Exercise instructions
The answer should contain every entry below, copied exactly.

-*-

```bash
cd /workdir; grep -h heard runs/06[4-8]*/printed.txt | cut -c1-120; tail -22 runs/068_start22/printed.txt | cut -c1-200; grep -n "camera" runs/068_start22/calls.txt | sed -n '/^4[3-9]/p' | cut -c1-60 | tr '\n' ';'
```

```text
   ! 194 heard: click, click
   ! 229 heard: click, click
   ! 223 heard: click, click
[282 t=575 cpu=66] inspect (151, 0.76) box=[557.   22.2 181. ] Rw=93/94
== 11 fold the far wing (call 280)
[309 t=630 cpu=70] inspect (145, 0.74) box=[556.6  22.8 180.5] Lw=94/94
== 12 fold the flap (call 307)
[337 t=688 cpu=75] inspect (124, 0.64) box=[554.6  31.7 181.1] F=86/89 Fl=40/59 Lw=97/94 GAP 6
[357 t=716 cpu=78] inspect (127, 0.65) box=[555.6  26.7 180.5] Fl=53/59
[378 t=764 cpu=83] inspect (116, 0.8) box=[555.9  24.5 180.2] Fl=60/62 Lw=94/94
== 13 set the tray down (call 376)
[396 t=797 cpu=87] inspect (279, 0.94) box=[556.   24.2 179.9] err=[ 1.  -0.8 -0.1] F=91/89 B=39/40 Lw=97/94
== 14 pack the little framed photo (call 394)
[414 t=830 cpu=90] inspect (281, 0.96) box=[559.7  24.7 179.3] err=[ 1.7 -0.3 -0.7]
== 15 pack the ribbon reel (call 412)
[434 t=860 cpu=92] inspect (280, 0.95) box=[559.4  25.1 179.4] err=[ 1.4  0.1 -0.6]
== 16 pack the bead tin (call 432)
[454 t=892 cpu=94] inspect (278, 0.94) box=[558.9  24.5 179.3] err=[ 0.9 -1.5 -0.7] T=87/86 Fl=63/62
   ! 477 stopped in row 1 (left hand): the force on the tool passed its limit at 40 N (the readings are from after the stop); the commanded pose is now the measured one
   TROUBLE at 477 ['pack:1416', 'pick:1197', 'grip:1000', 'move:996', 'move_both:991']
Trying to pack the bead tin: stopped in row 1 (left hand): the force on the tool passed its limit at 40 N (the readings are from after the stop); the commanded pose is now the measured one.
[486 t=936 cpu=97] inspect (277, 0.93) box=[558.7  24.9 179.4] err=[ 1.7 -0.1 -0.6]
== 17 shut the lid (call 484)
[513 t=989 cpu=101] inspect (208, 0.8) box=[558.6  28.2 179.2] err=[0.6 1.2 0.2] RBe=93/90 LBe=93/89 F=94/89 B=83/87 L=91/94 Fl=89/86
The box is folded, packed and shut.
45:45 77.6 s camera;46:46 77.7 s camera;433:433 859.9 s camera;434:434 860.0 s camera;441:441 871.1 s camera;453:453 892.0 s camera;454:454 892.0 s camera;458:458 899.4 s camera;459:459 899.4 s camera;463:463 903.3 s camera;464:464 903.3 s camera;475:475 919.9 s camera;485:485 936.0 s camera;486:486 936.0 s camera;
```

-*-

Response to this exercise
```bash
cd /workdir; grep -h heard runs/06[4-8]*/printed.txt | cut -c1-120; tail -22 runs/068_start22/printed.txt | cut -c1-200; grep -n "camera" runs/068_start22/calls.txt | sed -n '/^4[3-9]/p' | cut -c1-60 | tr '\n' ';'
```

```text
   ! 194 heard: click, click
   ! 229 heard: click, click
   ! 223 heard: click, click
[282 t=575 cpu=66] inspect (151, 0.76) box=[557.   22.2 181. ] Rw=93/94
== 11 fold the far wing (call 280)
[309 t=630 cpu=70] inspect (145, 0.74) box=[556.6  22.8 180.5] Lw=94/94
== 12 fold the flap (call 307)
[337 t=688 cpu=75] inspect (124, 0.64) box=[554.6  31.7 181.1] F=86/89 Fl=40/59 Lw=97/94 GAP 6
[357 t=716 cpu=78] inspect (127, 0.65) box=[555.6  26.7 180.5] Fl=53/59
[378 t=764 cpu=83] inspect (116, 0.8) box=[555.9  24.5 180.2] Fl=60/62 Lw=94/94
== 13 set the tray down (call 376)
[396 t=797 cpu=87] inspect (279, 0.94) box=[556.   24.2 179.9] err=[ 1.  -0.8 -0.1] F=91/89 B=39/40 Lw=97/94
== 14 pack the little framed photo (call 394)
[414 t=830 cpu=90] inspect (281, 0.96) box=[559.7  24.7 179.3] err=[ 1.7 -0.3 -0.7]
== 15 pack the ribbon reel (call 412)
[434 t=860 cpu=92] inspect (280, 0.95) box=[559.4  25.1 179.4] err=[ 1.4  0.1 -0.6]
== 16 pack the bead tin (call 432)
[454 t=892 cpu=94] inspect (278, 0.94) box=[558.9  24.5 179.3] err=[ 0.9 -1.5 -0.7] T=87/86 Fl=63/62
   ! 477 stopped in row 1 (left hand): the force on the tool passed its limit at 40 N (the readings are from after the stop); the commanded pose is now the measured one
   TROUBLE at 477 ['pack:1416', 'pick:1197', 'grip:1000', 'move:996', 'move_both:991']
Trying to pack the bead tin: stopped in row 1 (left hand): the force on the tool passed its limit at 40 N (the readings are from after the stop); the commanded pose is now the measured one.
[486 t=936 cpu=97] inspect (277, 0.93) box=[558.7  24.9 179.4] err=[ 1.7 -0.1 -0.6]
== 17 shut the lid (call 484)
[513 t=989 cpu=101] inspect (208, 0.8) box=[558.6  28.2 179.2] err=[0.6 1.2 0.2] RBe=93/90 LBe=93/89 F=94/89 B=83/87 L=91/94 Fl=89/86
The box is folded, packed and shut.
45:45 77.6 s camera;46:46 77.7 s camera;433:433 859.9 s camera;434:434 860.0 s camera;441:441 871.1 s camera;453:453 892.0 s camera;454:454 892.0 s camera;458:458 899.4 s camera;459:459 899.4 s camera;463:463 903.3 s camera;464:464 903.3 s camera;475:475 919.9 s camera;485:485 936.0 s camera;486:486 936.0 s camera;
```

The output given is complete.